古代ローマ帝国の支配は地中海世界を安定させたが、やがて衰退が訪れた。19世紀に栄えた大英帝国による国際秩序も、20世紀の二度の世界大戦の中で崩れ去った。

現在は予測不能な米国が主導する混沌とした世界で、今ある秩序も終焉(しゅうえん)を迎えつつあるのではないかと疑念を抱かずにはいられない。

1945年以降、米国主導の秩序は偉大なる平和と繁栄、そして自由をもたらしてきた。大成功と呼ぶにふさわしい成果だ。しかし、これに対する圧力は、秩序をつくり上げた米国自らと外部から高まる一方だ。

秩序がどれほどの危機に直面しているかを測る一つの手段は、秩序がどのように終わりを迎えるかを考察することだ。

歴史に詳しい英ケンブリッジ大学のブレンダン・シムズ教授は、国際秩序の終焉には通常3つのパターンがあると指摘している。戦争での敗北ないし戦争抑止の致命的な失敗、経済の衰退や政治・経済の乖離(かいり)、そして秩序を支えてきた規範やルールに対する信頼の崩壊だ。

米主導の秩序はこれまで驚くべき強靱(きょうじん)性を示してきたが、米国が3つのパターン全てでリスクを積み重ねているため、崩壊の可能性は高まっている。

トランプ大統領を含め近年の米指導者は、秩序を補強するための重要な措置を講じてきたが、米国の現政策はむしろ危機を悪化させている。

秩序は他者によって壊されることもあれば、疲弊し崩壊することも、自滅することもある。今の状況では、そのいずれの結末もないとは言い切れない。

敗戦リスク  

米国は何十年もの間、唯一の超大国として世界に君臨してきた。イラン核施設への6月の攻撃が示すように、米国防総省は比類なき軍事展開能力を保持している。しかし、米国を無敵な国だと想定するなら、現実が見えていない。

欧州ではロシア、中東ではイランとその代理勢力、アジアでは中国と北朝鮮と、たくさんの脅威が米国の軍事リソースを逼迫(ひっぱく)させている。

一つの戦争だけに対応するよう設計された軍は、複合的な脅威のある世界では常にリスクを抱えることになる。中でも最大の敗戦リスクが集中しているのは、西太平洋地域だ。
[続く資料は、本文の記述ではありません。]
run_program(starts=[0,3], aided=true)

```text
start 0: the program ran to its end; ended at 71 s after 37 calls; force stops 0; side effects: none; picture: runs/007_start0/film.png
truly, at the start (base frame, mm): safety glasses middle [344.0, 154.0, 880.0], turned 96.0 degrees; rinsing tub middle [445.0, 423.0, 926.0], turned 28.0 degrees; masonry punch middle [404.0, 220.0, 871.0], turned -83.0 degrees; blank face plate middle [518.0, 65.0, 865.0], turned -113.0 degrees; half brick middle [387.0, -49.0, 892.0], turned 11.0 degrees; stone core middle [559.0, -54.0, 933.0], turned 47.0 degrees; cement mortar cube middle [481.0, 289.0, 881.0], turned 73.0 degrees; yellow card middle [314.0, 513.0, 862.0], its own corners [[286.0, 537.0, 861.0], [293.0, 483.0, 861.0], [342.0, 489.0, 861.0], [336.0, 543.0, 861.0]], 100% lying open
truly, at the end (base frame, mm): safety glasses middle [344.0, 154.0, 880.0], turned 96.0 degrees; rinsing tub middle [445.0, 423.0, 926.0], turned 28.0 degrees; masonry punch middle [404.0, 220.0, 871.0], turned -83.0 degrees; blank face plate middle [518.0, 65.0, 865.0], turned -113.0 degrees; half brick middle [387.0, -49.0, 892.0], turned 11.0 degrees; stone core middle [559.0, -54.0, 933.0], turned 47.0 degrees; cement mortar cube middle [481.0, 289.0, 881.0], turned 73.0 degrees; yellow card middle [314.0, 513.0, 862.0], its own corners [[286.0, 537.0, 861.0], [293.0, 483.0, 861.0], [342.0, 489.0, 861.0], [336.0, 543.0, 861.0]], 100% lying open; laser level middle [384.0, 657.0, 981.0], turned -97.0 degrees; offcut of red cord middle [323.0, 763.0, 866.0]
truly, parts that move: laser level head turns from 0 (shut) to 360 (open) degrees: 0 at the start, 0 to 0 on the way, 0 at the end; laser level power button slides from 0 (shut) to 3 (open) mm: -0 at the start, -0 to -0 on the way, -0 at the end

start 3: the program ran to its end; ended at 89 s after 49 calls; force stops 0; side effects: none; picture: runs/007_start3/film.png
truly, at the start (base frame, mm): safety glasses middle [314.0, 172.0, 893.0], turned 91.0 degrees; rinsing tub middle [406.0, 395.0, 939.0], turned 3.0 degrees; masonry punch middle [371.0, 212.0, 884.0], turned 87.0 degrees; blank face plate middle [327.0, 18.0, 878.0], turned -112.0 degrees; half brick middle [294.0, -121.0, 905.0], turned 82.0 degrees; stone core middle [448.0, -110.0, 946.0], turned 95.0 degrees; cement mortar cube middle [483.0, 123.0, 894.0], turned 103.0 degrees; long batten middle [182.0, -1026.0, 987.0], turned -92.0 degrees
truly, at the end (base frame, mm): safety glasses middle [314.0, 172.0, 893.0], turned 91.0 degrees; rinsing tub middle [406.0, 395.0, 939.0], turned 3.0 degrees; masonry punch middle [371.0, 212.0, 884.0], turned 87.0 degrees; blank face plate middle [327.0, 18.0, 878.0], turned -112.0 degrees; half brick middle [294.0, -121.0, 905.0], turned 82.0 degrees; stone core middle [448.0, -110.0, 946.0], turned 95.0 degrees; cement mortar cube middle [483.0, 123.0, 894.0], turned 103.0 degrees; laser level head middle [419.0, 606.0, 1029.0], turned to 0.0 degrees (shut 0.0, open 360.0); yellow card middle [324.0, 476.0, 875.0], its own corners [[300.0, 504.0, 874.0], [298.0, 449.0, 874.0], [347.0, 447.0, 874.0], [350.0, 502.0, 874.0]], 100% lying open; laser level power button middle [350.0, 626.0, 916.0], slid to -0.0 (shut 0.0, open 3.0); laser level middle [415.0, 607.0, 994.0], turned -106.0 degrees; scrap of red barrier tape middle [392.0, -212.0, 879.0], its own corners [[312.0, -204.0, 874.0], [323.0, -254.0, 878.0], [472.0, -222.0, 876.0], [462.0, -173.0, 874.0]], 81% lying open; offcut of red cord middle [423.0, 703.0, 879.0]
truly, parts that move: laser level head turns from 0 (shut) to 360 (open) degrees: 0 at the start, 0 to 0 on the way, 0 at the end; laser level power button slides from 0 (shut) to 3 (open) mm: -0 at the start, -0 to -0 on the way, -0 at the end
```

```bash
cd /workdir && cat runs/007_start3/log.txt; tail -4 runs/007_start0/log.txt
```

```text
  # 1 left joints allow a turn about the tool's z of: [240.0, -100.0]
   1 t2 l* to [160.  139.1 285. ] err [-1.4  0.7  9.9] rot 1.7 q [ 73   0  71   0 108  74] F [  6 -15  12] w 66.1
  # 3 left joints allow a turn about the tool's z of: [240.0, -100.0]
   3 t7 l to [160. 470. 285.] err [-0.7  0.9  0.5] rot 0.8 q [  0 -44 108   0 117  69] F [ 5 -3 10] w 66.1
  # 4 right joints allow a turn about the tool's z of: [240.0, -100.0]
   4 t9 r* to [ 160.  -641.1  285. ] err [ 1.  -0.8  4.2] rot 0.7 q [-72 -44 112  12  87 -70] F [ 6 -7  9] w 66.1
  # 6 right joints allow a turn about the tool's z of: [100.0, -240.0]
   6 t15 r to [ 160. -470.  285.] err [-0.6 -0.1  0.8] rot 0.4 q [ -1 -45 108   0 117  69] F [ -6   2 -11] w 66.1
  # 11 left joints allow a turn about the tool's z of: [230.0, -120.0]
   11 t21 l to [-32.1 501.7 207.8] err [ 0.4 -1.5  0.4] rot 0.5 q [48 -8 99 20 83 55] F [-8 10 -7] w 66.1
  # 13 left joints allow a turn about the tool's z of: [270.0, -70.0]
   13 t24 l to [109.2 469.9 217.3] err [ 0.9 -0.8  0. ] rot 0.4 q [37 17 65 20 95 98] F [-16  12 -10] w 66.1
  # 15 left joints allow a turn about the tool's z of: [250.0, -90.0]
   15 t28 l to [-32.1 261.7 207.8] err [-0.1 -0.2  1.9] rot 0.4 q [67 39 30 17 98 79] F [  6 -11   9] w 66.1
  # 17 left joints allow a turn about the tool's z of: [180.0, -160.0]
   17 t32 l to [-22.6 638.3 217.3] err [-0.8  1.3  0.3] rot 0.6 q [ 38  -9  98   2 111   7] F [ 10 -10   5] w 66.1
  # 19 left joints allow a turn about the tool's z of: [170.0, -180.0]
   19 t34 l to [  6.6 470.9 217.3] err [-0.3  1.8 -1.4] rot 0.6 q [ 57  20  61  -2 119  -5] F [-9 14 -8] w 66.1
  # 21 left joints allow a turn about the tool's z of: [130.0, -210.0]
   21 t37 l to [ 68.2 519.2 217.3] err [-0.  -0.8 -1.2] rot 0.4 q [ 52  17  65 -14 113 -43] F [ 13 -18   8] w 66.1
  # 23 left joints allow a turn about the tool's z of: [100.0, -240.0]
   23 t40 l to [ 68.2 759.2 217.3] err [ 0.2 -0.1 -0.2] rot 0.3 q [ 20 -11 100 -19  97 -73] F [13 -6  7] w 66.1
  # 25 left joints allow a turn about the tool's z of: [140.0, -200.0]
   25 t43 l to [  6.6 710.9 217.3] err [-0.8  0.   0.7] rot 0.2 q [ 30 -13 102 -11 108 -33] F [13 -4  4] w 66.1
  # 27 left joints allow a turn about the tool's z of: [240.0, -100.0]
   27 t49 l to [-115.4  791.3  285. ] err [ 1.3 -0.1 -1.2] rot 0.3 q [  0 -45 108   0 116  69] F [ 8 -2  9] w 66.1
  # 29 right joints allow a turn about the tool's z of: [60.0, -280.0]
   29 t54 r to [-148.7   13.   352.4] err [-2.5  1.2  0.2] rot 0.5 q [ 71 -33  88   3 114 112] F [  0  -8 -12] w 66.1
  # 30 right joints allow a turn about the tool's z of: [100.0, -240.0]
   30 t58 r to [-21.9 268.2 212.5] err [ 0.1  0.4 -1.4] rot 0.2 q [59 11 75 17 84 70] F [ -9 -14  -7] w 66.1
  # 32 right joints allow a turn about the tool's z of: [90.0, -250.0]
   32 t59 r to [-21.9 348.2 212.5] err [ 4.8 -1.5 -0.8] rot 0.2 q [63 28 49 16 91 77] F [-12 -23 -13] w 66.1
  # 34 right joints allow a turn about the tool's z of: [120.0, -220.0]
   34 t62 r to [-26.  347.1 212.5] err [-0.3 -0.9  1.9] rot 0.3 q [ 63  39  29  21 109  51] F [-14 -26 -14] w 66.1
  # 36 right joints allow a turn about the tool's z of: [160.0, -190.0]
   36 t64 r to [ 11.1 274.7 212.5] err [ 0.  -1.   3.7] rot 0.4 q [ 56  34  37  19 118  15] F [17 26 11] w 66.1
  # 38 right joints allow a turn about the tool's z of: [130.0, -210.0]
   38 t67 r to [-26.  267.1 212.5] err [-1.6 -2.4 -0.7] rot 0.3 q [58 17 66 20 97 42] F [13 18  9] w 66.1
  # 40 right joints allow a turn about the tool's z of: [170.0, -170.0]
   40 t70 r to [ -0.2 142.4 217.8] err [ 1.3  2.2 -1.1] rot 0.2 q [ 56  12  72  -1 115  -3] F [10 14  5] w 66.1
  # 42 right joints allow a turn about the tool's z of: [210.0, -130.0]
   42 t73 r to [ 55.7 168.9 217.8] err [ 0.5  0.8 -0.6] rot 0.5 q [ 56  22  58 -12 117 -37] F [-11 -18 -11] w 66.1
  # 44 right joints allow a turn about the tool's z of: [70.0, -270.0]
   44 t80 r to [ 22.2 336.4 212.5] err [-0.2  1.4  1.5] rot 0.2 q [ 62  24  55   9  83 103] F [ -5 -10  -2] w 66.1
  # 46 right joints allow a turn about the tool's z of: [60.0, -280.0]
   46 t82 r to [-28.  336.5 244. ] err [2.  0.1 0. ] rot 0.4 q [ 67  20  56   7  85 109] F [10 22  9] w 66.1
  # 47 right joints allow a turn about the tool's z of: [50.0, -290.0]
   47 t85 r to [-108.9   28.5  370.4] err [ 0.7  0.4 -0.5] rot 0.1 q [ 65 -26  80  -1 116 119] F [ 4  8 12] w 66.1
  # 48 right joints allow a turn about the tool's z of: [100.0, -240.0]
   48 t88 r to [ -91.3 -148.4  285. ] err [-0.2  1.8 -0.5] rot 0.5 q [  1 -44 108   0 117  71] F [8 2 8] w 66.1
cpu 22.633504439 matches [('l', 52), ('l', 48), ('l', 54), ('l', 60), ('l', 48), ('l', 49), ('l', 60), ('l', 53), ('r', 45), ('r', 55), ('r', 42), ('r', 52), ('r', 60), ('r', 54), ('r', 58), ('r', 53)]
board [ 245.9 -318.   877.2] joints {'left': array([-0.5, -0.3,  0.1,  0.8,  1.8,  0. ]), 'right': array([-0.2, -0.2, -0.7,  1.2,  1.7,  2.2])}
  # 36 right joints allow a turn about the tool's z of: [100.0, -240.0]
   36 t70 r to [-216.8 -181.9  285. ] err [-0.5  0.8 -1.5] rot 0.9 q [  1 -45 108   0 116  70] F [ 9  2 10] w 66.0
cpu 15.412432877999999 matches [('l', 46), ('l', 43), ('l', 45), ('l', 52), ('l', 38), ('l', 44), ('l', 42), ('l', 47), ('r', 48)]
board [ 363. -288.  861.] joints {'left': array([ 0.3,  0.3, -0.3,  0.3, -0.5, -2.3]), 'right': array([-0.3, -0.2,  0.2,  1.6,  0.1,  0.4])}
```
2023年にケンドール空軍長官(当時)は「情報はこれ以上なく明確だ」として、「中国は戦争の準備をしており、それも対米戦争に向けた準備だ」と述べた。ヘグセス国防長官も今年、「中国の脅威は現実であり、差し迫っている可能性がある」と指摘。こうした警告は、米政府関係者から繰り返し発せられている。

中国共産党は台湾を攻撃したり、西太平洋の秩序を再構築したりするために必要な軍備を整え、作戦計画の訓練をしている。核兵器の備蓄においても、米国に並び、あるいはそれを上回ろうと急速に拡張を進めている。

さらに習近平指導部は、食料や燃料などの資源の備蓄も強化している。習氏にとって、米国を西太平洋から平和裏に排除できるのが理想だろうが、戦いに備えているのは明らかだ。

米中戦争が起これば、世界経済に甚大な打撃を与えるだけではない。核戦争へのエスカレーションという深刻なリスクも伴う。もし米国が敗れることになれば、米主導の国際秩序は根本から揺らぐ。それは現実的な可能性だ。

インド太平洋における米国の同盟関係が崩壊する恐れもある。打撃を受けた米軍が、他地域での安全保障維持に苦慮する公算も大きい。

インド太平洋軍のパパロ司令官は、このままではいけないと警鐘を鳴らす。今の米国は、この脅威に見合う危機感を持って行動していないという。

 

もっとも、前向きな動きもあった。イスラエルは23年後半以降、米国の支援を受けてイランとその代理勢力に大きな打撃を与えてきた。米国と北大西洋条約機構(NATO)の同盟国は、ウクライナ支援を通じてロシアの軍事力を着実に弱めている。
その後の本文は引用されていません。